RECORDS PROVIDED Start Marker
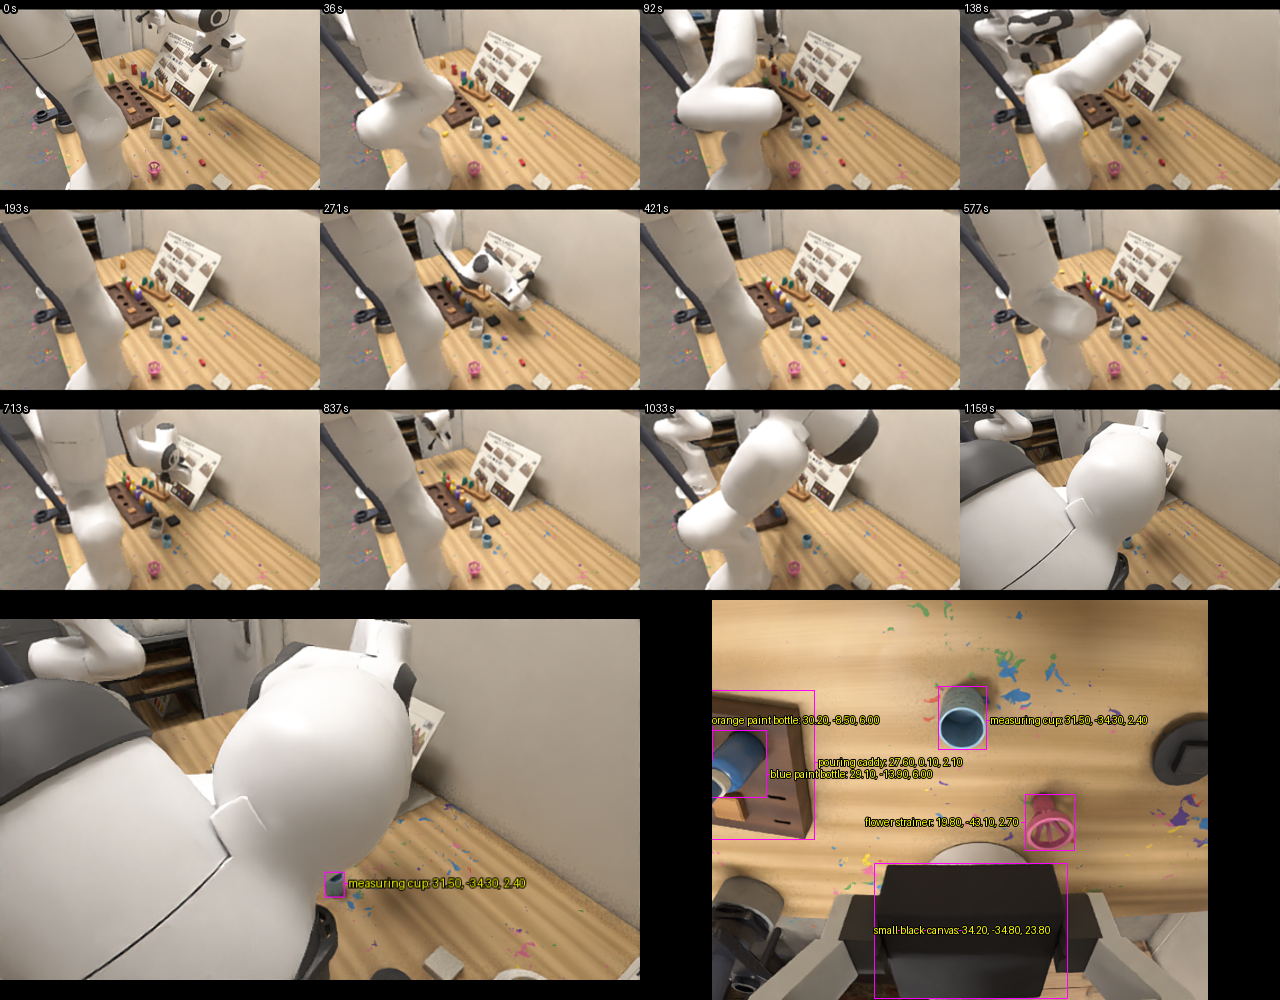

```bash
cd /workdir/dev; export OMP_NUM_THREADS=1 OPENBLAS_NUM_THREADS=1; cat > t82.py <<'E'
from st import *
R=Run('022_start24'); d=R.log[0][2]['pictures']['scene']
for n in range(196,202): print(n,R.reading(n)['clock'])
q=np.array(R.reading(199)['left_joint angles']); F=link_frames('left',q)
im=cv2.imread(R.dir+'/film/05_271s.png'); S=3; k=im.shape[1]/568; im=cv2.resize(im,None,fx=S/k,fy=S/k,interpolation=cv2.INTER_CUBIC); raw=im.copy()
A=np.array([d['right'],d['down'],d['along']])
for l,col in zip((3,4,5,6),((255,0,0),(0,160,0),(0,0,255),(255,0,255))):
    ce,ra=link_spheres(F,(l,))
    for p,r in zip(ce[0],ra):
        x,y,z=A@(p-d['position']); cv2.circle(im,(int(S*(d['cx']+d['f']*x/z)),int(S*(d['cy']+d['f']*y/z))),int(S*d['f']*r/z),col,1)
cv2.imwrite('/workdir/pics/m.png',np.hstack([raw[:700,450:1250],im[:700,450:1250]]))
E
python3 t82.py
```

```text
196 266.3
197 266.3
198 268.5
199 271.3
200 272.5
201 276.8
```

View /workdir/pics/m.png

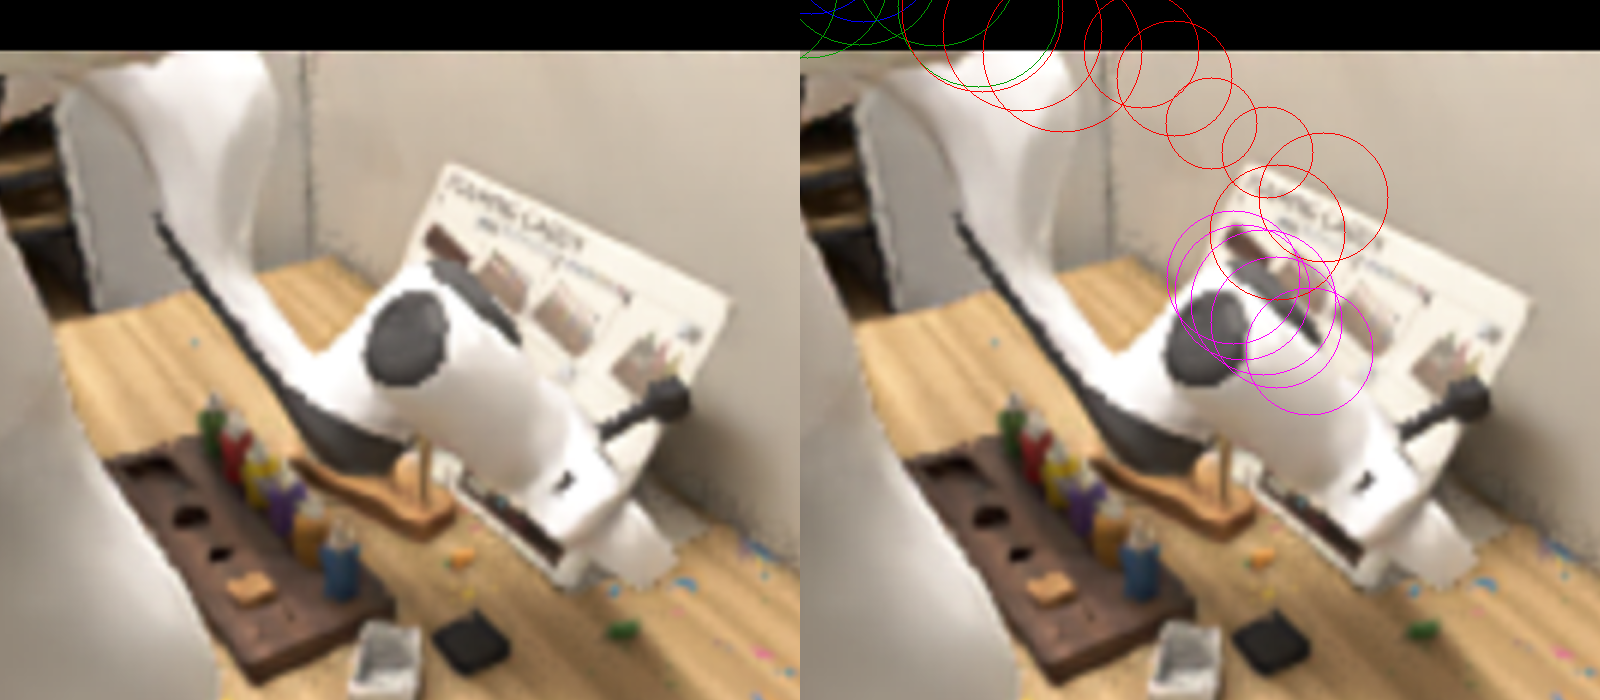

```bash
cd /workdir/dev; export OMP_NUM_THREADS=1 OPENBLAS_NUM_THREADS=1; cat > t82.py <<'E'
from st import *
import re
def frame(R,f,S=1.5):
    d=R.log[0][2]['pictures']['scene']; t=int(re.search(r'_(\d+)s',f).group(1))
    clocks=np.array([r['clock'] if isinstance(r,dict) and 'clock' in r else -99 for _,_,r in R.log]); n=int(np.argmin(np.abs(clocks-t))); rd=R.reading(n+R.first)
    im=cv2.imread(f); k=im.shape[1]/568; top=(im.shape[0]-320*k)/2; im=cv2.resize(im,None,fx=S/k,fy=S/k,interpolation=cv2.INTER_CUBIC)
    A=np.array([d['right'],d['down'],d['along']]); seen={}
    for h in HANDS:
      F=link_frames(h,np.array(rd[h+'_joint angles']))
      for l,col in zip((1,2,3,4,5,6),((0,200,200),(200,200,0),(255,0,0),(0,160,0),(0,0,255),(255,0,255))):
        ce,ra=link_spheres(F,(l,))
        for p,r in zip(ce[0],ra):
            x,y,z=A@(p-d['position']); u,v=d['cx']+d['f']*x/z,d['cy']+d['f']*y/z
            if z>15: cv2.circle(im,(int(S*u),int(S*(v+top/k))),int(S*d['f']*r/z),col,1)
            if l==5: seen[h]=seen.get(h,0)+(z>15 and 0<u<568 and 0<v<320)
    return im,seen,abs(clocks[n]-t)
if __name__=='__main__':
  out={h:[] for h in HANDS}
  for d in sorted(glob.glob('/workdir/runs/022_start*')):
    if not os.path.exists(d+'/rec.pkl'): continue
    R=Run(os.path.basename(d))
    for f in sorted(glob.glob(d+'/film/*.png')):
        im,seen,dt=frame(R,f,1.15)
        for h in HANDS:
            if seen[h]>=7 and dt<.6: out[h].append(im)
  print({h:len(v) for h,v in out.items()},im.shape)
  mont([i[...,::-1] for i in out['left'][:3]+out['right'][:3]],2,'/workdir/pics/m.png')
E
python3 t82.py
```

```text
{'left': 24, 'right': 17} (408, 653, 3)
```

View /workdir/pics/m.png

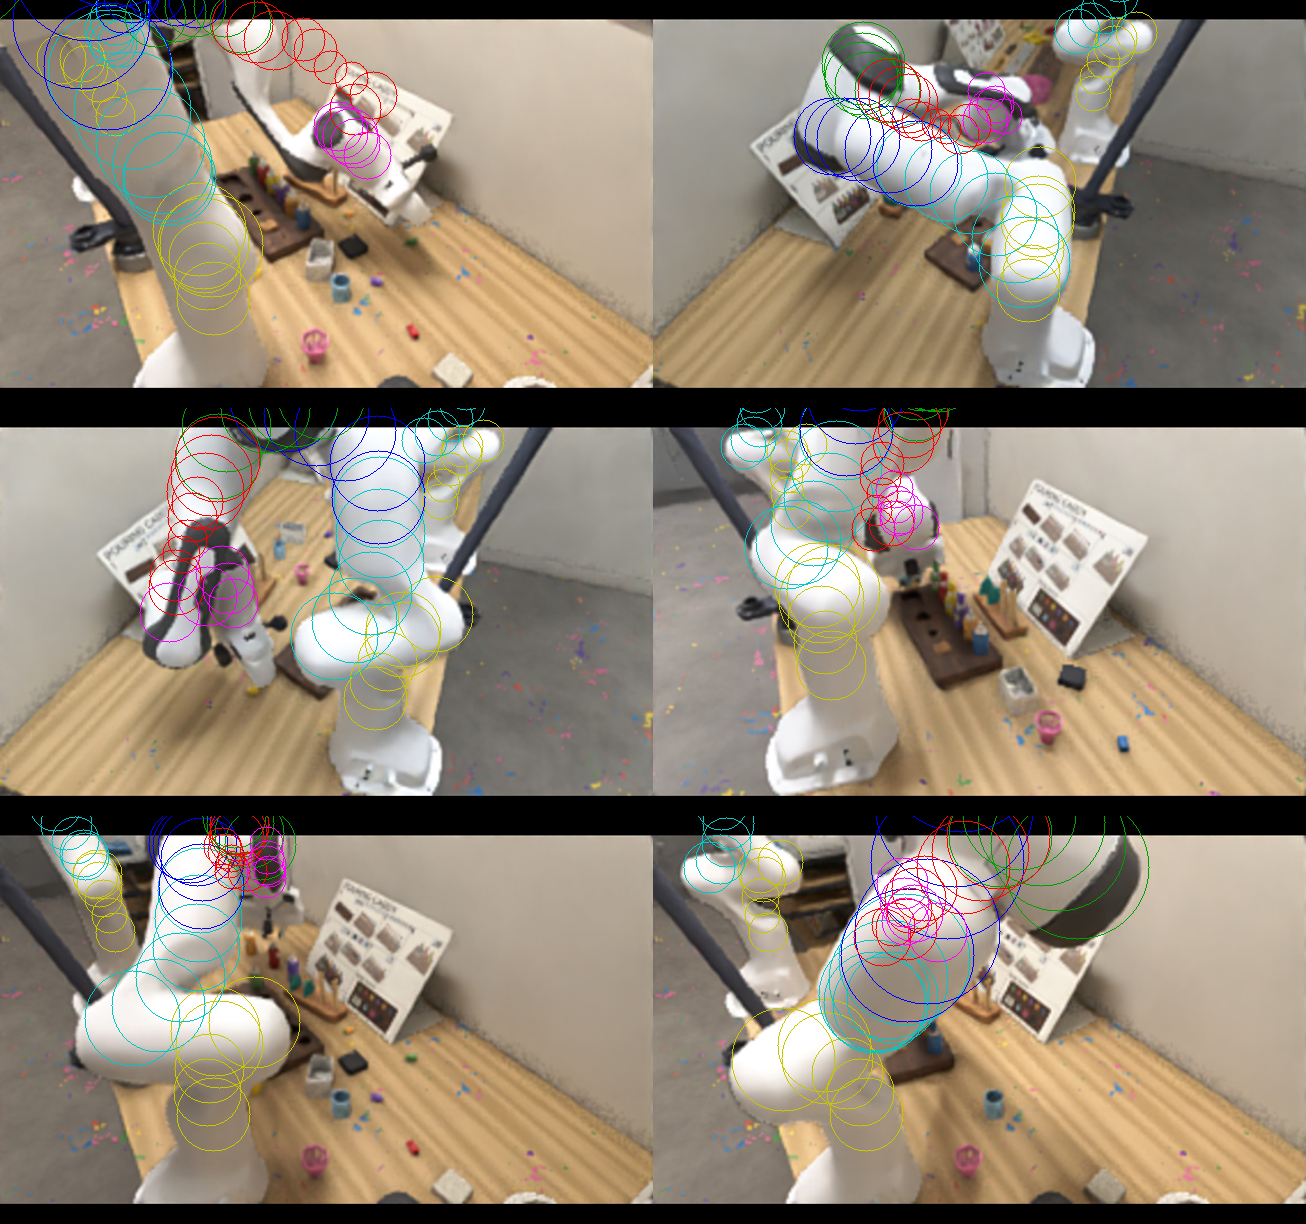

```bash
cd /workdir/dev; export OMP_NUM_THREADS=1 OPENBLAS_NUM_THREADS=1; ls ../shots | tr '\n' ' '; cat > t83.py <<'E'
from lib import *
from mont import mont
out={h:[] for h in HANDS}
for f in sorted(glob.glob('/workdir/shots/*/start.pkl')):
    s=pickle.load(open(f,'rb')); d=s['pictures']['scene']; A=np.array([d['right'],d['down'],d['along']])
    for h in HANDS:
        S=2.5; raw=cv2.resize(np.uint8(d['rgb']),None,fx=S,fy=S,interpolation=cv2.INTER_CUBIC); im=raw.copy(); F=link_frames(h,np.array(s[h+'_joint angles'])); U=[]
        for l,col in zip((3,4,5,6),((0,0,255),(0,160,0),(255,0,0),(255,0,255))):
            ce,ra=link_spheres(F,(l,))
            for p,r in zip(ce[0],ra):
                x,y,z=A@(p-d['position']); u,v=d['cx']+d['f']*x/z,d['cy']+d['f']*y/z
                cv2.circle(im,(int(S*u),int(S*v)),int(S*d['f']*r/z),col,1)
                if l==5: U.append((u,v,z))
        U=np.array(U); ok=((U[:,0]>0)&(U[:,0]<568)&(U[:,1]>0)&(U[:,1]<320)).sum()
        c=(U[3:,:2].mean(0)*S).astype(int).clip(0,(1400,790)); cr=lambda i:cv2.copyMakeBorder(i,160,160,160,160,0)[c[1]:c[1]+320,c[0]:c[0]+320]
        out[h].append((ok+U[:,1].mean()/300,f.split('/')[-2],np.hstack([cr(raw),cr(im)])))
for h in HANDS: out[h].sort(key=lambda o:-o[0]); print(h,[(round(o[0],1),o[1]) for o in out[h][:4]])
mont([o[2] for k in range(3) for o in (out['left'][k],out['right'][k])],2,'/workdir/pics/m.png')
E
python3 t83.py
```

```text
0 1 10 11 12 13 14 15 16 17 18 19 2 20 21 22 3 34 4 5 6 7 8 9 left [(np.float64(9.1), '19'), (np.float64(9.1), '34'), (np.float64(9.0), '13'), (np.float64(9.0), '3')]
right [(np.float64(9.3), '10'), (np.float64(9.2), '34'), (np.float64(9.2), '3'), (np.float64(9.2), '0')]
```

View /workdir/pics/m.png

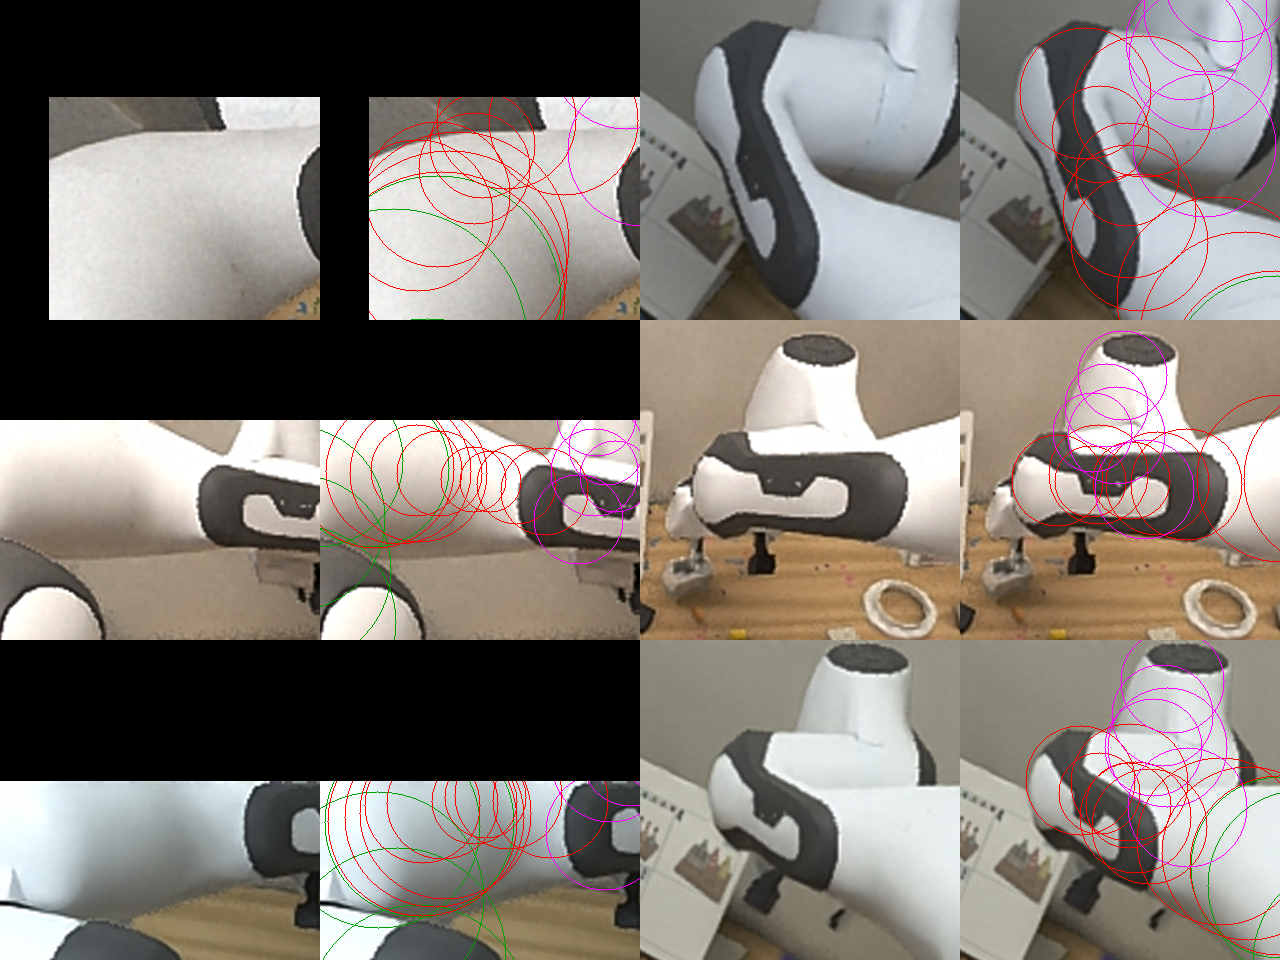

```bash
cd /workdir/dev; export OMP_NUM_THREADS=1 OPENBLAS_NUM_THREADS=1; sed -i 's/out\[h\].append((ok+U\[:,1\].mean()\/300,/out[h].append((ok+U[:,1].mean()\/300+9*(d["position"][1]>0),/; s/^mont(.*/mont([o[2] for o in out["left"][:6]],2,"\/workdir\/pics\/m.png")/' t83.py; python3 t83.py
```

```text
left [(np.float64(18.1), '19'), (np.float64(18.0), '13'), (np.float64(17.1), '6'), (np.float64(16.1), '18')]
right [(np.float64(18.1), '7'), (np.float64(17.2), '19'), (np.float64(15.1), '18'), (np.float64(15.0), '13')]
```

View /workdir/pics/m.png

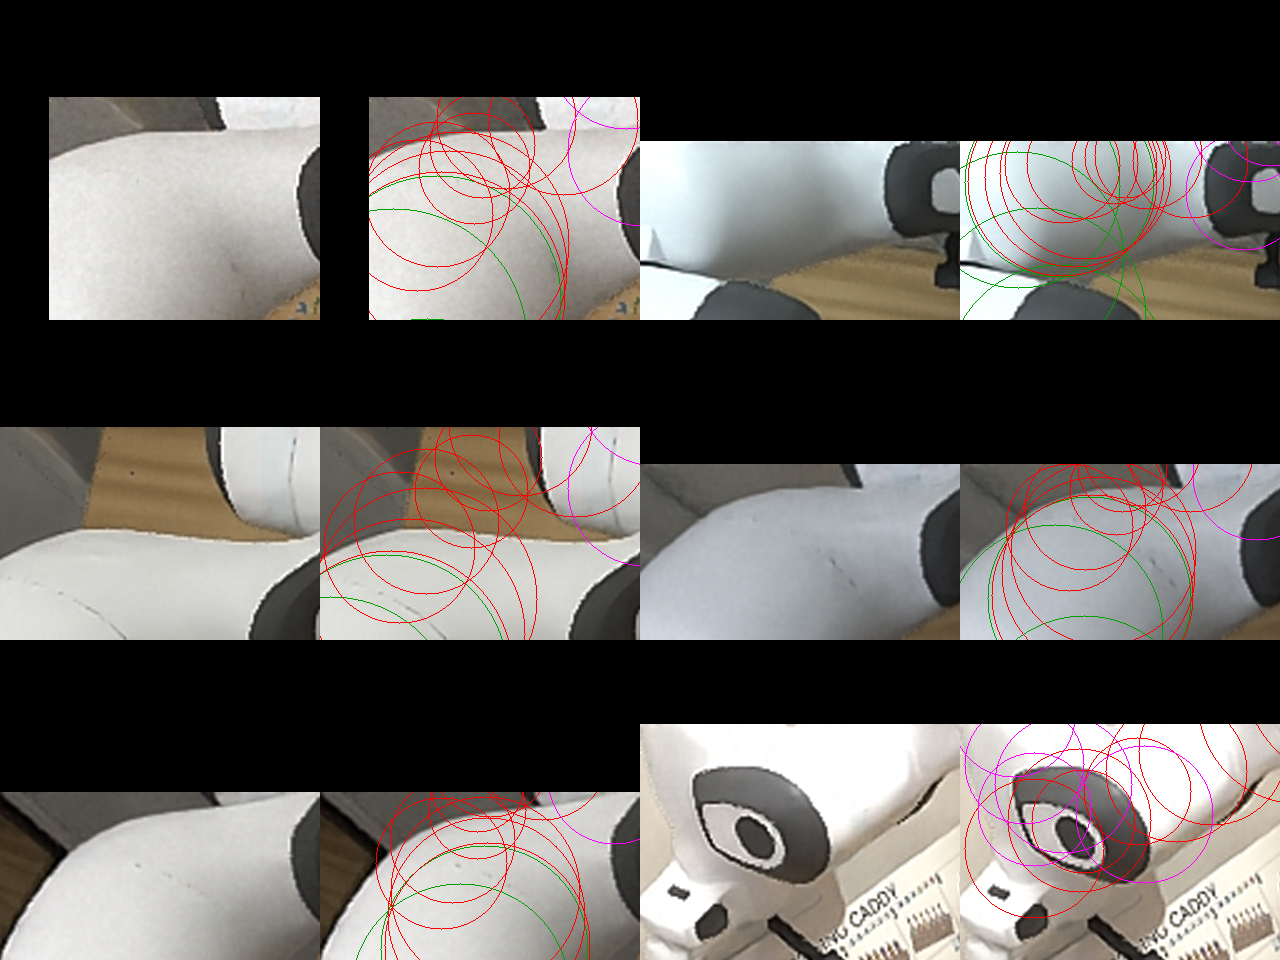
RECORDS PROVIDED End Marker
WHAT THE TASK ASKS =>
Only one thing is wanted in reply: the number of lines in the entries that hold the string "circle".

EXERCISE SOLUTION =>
3